The count down is on, three days to MN! Cunksi is so excited, she’s going to have SO much fun there! I have really awesome activities for her to do that will keep her busy and engaged. She’s seen me speak so many times, she gets to go be a kid and take advantage of all the fun affordable things to do in the cities. Making sure I saved money for her to have spending money was a vital part of my budget too.
I’m excited for the conference and for my workshop. Four months ago when Igot notified I was picked, it seemed so far away. And so much has happened in these four months but it’s finally here!! I’m really excited and looking forward to it! I won’t get nervous until 2:45…( I speak at three on the first day) but it’s just perfunctory nerves, happens every time right before I hit that stage. I don’t mind it, it keeps me grateful and grounded. Then I can relax an enjoy the rest of the conference.

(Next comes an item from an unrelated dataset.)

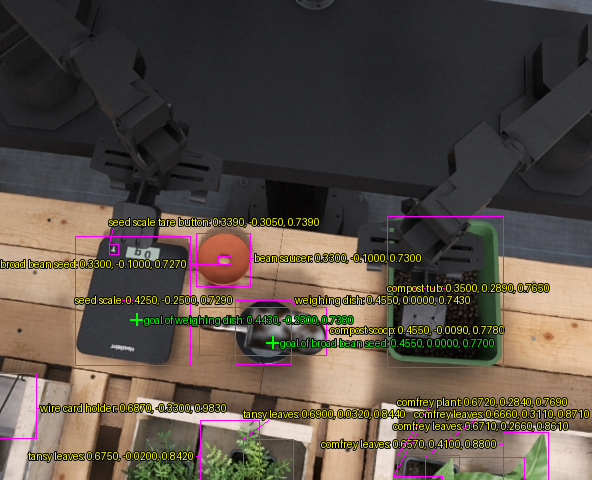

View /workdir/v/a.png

This will be my first public appearance since all the horrific stuff has happened. It’s been a long two years and Sweets will be with me doing her Service dog job which helps me do this. A year ago I wouldn’t have agreed to do anything so huge. And a year ago I was willing to give up my career. I was ready to walk away from all of it and be a gas station worker. (omg..can you imagine) But I didn’t. Thanks to different members on Team Mary who put me back together, I’ve re-emerged and can get back to work. I’ve always been fiercely independent. (I’ve had to be, my childhood and my life dictated early that no one was safe or dependable) But the good thing about all the horrible things I went through these last two years is that I HAD to let some people in so they could help me. I would NOT have made it on my own. Well, I would have because of cunksi, but I’d have been a dented up mangled version of me. I will be forever grateful to the people who stepped in at the beginning and stayed with me for this whole time. And for sweets. (And Bruce, who got me through the first year after the rape) I am still a bit dented,but I’m not mangled heap huddled in the corner.
I’m going to be okay.

Enigma.
Powerful.
Sacred.
Lakota Winyan.
Cunksi’s Ina.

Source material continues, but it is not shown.